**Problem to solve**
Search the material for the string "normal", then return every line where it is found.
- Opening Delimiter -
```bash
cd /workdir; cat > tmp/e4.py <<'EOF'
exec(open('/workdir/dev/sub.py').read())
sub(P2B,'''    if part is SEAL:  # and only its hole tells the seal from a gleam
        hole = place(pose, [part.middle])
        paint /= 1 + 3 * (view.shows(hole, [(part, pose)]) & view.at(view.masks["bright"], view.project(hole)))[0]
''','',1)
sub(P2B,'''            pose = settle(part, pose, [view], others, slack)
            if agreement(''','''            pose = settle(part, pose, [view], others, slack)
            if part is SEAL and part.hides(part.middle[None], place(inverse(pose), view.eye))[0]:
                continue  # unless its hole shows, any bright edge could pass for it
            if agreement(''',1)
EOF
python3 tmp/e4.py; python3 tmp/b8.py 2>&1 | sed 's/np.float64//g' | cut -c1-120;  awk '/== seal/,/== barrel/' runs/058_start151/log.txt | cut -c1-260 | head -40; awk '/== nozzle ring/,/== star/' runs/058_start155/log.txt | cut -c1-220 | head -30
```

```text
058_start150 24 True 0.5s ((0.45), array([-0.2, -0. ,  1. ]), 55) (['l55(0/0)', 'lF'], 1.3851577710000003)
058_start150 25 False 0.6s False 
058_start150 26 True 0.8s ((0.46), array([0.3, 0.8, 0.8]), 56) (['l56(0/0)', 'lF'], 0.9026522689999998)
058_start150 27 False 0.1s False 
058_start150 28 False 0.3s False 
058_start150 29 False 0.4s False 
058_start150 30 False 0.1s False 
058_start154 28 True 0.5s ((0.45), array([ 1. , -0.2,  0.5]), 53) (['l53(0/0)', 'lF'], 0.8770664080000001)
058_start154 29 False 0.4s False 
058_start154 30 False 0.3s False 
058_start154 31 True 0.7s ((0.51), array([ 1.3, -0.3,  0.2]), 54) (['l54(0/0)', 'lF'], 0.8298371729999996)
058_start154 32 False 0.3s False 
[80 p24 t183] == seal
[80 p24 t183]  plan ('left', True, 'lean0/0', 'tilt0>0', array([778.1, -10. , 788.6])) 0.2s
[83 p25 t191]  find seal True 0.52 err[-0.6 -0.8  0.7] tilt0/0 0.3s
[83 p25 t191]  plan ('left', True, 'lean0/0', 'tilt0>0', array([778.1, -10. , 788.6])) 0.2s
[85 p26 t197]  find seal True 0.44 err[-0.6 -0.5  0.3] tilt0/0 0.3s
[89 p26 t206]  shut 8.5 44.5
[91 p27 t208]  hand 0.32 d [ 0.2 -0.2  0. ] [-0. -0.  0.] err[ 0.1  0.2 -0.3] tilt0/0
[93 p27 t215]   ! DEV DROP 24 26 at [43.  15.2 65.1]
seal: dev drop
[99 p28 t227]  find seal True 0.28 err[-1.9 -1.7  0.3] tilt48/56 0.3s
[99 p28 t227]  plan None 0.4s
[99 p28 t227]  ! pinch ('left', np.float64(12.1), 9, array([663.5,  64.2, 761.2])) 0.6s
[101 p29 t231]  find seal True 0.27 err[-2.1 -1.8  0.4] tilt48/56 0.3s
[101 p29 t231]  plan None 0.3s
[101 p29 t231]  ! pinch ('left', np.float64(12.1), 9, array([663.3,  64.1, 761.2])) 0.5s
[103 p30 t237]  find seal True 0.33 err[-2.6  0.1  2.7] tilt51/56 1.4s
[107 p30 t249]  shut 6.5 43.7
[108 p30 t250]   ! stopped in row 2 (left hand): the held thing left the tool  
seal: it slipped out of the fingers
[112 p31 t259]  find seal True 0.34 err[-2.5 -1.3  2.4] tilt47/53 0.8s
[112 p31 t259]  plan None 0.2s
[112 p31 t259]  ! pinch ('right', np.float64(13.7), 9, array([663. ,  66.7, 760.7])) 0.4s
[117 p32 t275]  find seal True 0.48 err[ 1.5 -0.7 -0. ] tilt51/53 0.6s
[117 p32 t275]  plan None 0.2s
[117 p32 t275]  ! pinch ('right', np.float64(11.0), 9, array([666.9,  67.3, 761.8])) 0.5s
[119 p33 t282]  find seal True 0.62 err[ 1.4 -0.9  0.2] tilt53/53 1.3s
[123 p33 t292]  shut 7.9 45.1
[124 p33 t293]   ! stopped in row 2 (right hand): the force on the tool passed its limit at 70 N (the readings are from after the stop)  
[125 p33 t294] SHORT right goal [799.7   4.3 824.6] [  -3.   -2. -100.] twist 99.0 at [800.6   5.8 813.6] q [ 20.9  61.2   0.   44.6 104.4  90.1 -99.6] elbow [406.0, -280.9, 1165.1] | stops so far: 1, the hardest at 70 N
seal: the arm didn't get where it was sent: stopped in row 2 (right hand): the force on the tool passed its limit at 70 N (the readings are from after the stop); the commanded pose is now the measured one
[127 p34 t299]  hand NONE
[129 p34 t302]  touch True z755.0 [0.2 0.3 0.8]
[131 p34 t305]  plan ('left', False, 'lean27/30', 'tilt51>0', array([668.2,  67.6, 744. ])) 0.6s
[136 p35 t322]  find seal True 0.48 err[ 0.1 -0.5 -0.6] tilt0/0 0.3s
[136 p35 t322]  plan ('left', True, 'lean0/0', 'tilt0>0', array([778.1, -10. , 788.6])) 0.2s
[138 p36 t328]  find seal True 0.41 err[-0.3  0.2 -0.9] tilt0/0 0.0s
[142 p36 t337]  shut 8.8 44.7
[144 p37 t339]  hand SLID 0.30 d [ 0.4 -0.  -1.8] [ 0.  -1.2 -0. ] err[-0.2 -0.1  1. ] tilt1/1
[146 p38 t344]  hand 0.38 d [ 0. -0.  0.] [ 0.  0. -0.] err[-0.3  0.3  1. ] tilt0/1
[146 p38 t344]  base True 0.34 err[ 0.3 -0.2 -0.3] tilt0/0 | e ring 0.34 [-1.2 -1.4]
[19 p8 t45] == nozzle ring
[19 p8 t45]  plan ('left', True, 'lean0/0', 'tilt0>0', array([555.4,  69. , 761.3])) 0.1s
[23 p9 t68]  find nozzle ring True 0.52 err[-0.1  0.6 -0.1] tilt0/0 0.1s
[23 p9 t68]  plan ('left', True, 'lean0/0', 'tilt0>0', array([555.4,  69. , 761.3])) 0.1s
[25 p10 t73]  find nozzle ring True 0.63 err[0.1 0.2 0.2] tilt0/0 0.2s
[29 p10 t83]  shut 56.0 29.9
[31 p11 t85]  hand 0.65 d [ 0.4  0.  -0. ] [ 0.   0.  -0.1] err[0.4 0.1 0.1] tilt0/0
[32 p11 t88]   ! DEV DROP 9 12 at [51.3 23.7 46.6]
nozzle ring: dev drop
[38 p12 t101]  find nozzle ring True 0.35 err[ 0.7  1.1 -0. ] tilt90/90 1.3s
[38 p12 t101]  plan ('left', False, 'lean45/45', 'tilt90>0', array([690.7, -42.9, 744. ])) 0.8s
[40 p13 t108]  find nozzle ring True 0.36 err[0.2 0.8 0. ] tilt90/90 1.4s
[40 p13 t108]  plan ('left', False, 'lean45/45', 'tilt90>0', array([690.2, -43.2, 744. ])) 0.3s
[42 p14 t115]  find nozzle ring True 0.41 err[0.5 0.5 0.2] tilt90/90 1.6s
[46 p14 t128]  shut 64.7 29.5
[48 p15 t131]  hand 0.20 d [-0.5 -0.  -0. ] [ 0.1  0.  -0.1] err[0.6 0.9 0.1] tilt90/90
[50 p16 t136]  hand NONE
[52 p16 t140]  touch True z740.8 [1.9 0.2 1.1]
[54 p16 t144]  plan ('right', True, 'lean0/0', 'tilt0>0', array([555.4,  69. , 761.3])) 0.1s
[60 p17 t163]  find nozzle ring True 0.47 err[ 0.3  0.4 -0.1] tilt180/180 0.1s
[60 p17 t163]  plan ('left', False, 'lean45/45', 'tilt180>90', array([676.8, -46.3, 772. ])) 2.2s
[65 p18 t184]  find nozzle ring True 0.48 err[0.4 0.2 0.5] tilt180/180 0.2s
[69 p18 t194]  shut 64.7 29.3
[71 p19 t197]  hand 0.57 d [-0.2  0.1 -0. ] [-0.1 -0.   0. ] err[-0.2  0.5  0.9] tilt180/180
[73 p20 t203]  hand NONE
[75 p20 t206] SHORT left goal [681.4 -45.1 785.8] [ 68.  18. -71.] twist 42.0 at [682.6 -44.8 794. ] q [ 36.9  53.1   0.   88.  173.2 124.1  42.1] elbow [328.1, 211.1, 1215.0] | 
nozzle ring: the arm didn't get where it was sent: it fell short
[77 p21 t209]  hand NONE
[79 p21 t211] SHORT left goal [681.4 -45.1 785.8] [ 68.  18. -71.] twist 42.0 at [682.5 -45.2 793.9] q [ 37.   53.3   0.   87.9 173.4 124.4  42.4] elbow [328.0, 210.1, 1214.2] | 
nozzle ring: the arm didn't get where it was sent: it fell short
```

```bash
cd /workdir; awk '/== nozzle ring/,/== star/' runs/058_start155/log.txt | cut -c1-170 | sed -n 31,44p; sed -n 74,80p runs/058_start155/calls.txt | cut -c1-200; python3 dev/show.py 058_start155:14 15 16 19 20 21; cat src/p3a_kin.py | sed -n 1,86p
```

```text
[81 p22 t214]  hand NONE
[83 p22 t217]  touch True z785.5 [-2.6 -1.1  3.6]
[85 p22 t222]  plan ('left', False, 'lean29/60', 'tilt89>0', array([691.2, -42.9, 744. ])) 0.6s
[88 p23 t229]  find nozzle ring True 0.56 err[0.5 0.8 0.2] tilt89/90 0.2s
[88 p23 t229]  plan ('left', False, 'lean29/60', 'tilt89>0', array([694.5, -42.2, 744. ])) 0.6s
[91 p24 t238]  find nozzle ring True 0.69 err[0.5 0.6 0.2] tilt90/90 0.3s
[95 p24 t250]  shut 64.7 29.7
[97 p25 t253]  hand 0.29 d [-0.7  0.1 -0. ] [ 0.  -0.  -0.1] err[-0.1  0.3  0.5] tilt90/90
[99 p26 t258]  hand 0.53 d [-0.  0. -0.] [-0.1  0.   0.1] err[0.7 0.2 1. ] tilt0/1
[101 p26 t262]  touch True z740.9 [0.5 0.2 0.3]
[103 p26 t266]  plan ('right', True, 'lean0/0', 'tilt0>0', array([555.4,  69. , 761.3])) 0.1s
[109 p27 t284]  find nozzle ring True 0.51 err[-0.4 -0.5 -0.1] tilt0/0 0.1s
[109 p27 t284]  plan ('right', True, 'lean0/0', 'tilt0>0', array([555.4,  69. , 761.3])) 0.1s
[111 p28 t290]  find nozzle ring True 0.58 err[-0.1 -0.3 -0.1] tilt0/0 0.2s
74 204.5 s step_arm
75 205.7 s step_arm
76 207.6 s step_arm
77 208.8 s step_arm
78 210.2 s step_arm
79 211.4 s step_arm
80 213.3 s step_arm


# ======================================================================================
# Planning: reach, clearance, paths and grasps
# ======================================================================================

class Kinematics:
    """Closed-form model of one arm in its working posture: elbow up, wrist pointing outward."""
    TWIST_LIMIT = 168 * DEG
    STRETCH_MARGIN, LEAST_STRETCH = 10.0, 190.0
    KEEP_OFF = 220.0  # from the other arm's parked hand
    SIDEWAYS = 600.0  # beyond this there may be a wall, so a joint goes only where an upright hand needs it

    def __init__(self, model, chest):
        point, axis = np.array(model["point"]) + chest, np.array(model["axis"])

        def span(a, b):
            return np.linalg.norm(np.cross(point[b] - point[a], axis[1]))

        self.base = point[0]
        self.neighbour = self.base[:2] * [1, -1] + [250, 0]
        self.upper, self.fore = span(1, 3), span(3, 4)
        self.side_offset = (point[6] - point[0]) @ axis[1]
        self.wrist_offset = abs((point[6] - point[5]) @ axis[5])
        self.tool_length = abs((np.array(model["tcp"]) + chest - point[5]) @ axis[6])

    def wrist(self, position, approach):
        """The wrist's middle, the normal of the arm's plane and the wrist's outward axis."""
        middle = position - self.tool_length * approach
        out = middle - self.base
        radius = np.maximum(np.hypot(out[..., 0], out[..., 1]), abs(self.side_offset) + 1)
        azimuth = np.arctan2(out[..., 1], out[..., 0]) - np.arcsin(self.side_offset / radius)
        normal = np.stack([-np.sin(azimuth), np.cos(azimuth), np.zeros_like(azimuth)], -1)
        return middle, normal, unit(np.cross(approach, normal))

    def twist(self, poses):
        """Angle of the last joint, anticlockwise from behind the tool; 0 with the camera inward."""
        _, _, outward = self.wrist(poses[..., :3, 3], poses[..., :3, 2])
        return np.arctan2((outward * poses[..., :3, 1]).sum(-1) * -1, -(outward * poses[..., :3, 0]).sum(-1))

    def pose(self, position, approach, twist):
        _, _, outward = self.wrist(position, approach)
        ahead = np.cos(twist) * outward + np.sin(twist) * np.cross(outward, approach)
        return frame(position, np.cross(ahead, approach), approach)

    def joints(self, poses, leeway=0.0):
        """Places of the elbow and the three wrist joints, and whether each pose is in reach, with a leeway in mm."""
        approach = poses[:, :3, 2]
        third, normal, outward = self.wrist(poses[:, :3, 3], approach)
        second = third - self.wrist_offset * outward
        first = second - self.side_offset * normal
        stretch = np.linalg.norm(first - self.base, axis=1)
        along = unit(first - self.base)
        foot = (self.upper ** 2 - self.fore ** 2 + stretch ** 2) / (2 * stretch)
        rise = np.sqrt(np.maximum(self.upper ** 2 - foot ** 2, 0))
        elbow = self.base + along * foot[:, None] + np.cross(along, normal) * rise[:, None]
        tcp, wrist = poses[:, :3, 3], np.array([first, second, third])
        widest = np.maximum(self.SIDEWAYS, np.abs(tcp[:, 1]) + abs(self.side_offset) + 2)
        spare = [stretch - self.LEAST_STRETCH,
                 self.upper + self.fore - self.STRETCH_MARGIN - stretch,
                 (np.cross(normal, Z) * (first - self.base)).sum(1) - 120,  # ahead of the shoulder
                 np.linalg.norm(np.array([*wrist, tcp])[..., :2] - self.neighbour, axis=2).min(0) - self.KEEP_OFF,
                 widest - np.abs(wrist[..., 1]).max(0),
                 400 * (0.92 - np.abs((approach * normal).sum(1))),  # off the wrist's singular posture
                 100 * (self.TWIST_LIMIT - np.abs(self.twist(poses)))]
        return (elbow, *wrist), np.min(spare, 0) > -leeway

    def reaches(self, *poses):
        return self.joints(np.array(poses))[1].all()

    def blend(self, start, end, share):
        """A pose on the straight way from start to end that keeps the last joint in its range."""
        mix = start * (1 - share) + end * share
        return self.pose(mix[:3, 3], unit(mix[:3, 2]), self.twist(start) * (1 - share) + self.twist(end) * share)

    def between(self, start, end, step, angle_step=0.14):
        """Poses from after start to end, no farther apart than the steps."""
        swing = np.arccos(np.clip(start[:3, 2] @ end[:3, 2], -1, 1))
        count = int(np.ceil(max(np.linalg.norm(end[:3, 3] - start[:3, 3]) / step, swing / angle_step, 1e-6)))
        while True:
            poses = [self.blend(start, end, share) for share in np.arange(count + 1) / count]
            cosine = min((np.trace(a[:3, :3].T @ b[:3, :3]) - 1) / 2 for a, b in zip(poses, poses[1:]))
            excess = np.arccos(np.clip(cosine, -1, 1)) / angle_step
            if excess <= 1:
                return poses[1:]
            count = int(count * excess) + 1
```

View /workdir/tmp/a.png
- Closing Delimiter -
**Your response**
        """The wrist's middle, the normal of the arm's plane and the wrist's outward axis."""
        normal = np.stack([-np.sin(azimuth), np.cos(azimuth), np.zeros_like(azimuth)], -1)
        return middle, normal, unit(np.cross(approach, normal))
        third, normal, outward = self.wrist(poses[:, :3, 3], approach)
        first = second - self.side_offset * normal
        elbow = self.base + along * foot[:, None] + np.cross(along, normal) * rise[:, None]
                 (np.cross(normal, Z) * (first - self.base)).sum(1) - 120,  # ahead of the shoulder
                 400 * (0.92 - np.abs((approach * normal).sum(1))),  # off the wrist's singular posture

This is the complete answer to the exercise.